81If the value of the land is considered as a site for the precise use or kind of business that the owner has already established on the land, then the prudent purchaser in the position of the owner would be prepared to increase the price to be paid to account for not moving that business from the land and hence not incurring financial costs in connection with such a move. The value to the owner is, therefore, the sum of the value of the land as a site for that business and the financial cost saved by not having to relocate that business (which equates to the financial cost of relocation of the business).
82However, if the value of the land is not valued as a site for the precise use to which the owner was putting it but rather on the basis of its suitability for some more profitable form of use, the prudent purchaser in the position of the owner would not be prepared to increase the price to be paid on account of not having to move his business. This is because the owner, if he wishes to put the site to a more profitable use, necessarily would have to relocate the existing business. The owner is taken to be a person who is willing to abandon the existing use of the land to obtain the higher price based on the more profitable use. Hence, in assessing the value to the owner of the land, there would be no justification to make an addition to the value of the land based on the more profitable use because of any loss attributable to disturbance of the existing use.

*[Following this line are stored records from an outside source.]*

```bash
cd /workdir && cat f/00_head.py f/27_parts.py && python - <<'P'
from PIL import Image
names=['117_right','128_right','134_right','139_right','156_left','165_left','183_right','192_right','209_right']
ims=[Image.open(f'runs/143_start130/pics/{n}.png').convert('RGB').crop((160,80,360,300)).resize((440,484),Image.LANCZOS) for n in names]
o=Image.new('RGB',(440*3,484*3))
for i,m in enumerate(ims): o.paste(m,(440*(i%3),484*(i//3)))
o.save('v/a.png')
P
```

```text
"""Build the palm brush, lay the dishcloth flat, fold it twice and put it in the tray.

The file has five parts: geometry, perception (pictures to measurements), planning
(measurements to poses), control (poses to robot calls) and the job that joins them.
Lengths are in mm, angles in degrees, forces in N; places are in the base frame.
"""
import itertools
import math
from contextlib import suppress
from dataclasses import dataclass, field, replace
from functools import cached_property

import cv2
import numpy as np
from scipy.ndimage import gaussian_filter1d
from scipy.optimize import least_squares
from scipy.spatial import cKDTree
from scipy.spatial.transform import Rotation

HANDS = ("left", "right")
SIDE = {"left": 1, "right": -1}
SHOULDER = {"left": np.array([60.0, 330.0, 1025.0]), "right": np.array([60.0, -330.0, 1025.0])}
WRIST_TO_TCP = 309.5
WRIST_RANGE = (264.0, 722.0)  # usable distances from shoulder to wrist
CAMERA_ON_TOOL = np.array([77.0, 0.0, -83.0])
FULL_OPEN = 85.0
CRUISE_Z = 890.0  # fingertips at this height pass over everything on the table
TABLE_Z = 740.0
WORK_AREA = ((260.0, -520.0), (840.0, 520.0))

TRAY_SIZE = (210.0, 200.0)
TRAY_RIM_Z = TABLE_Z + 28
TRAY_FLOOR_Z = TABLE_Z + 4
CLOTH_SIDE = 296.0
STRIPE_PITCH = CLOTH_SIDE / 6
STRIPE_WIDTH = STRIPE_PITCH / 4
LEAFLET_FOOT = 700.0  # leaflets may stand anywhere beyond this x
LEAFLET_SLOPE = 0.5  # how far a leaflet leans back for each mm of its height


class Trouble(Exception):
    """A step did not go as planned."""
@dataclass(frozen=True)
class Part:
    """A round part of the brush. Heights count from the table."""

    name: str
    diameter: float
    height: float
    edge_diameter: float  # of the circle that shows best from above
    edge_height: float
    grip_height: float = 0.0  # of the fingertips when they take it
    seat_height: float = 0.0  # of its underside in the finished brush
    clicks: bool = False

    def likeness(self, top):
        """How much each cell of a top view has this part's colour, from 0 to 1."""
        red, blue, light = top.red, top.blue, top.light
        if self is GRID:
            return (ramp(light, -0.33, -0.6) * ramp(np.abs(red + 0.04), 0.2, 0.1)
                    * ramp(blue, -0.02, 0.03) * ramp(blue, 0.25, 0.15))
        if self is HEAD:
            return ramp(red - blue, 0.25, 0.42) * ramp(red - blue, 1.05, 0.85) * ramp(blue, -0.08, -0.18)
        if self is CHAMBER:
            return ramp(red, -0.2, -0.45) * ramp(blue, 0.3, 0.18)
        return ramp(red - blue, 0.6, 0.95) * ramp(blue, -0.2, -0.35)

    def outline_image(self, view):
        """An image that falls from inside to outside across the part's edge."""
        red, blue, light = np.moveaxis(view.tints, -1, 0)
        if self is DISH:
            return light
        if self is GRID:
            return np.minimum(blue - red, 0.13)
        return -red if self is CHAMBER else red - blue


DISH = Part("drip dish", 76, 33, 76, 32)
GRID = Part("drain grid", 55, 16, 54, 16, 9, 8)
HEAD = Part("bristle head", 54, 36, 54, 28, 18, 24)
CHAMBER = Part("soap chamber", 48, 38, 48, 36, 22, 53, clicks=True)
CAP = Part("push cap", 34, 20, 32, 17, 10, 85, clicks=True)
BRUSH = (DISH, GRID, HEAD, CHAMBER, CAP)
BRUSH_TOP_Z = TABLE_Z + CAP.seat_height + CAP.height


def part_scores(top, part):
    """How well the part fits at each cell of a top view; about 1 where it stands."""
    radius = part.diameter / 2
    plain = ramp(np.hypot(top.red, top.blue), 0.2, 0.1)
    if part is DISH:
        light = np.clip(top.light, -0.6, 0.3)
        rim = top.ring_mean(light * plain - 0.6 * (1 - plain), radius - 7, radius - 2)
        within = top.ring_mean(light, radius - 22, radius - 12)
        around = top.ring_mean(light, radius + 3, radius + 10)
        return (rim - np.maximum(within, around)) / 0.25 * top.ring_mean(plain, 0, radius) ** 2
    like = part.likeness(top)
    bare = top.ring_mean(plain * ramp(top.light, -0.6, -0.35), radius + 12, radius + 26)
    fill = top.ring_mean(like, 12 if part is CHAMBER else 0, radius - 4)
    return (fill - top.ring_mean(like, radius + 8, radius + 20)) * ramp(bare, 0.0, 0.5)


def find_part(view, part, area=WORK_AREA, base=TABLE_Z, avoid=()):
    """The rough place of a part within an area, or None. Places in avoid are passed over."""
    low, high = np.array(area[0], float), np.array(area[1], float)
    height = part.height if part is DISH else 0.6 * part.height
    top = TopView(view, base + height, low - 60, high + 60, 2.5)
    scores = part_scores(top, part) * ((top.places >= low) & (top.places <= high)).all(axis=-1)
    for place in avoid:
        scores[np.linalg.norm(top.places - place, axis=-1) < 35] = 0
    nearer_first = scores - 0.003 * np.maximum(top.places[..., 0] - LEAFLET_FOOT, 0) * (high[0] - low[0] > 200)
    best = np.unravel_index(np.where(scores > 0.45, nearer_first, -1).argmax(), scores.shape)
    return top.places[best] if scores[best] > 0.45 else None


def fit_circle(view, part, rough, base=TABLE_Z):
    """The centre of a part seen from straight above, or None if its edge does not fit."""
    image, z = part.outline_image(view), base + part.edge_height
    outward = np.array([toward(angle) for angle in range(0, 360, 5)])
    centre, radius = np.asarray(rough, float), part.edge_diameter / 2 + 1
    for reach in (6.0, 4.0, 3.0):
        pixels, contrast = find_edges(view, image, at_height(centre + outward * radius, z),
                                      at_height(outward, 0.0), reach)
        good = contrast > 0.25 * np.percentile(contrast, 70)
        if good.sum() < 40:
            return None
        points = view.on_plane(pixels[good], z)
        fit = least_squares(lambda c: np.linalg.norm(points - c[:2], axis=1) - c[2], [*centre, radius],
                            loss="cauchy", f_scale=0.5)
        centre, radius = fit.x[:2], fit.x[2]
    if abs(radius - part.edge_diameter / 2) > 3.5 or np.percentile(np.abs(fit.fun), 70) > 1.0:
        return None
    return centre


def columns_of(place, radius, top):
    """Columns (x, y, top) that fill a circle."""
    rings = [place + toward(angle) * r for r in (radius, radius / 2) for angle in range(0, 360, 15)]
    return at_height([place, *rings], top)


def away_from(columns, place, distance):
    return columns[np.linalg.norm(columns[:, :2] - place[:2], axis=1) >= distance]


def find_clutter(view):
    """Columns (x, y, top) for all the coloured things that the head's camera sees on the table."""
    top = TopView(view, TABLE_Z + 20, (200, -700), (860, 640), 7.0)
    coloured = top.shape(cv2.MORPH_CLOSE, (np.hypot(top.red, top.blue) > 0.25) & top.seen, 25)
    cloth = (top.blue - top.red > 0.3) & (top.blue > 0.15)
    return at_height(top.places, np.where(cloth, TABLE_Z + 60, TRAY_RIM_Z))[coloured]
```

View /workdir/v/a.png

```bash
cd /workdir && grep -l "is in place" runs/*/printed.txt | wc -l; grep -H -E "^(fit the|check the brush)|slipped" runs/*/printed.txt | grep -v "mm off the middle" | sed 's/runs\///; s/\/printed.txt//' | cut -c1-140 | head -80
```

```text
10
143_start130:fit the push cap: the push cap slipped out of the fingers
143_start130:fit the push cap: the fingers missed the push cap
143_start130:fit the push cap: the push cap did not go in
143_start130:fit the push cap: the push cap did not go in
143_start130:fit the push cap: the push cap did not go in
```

83This accords with the explanation of the majority of the Court of Appeal in Horn v Sunderland:
In the present case the respondent was occupying for farming purposes land which had a value far higher than that of agricultural land. In other words, he was putting the land to a use which, economically speaking, was not its best use, a thing which he was, of course, perfectly entitled to do. The result of the compulsory purchase will be to give him a sum equal to the true economic value of the land as building land, and he thus will realize from the land a sum which never could have been realized on the basis of agricultural user. Now he is claiming that the land from which he is being expropriated is for the purpose of valuation to be treated as building land and for the purpose of disturbance as agricultural land, and he says that the sum properly payable to him for the loss of his land is (a) its value as building land plus (b) a sum for disturbance of his farming business. It appears to me that, subject to a qualification which I will mention later, these claims are inconsistent with one another. He can only realize the building value in the market if he is willing to abandon his farming business to obtain the higher price. If he claims compensation for disturbance of his farming business, he is saying that he is not willing to abandon his farming business, that is, that he ought to be treated as a man who, but for the compulsory purchase, would have continued to farm the land, and, therefore, could not have realized the building value (at 35).
84The upshot was, in assessing the value to the owner of the land expropriated, any loss attributable to disturbance that would be necessarily incurred in order to realise a more profitable use of the land than the use to which the owner was currently putting the land would not be added to the value of the land based on that more profitable use.
85However, the Act did not implement this concept of the value to the owner. The Act adopted an exhaustive statutory list of matters to be considered in determining the amount of compensation instead of the vague concept of "value to the owner", consistent with the recommendation of the ALRC (at [236]). Section 55 of the Act requires that separate consideration be given to each of its sub-paragraphs and to each of the definitions in ss 56-60 of the Act. The concept of "value to the owner" has no operative function: Leichhardt Council v Roads and Traffic Authority (NSW) at [27]. As a consequence, prior case law that characterised a statutory formulation of "value of the land" as being "value to the owner" must be treated with care. Neither the formulation nor the characterisation is applicable to the statutory provisions in the Act: Leichhardt Council v Roads and Traffic Authority (NSW) at [29].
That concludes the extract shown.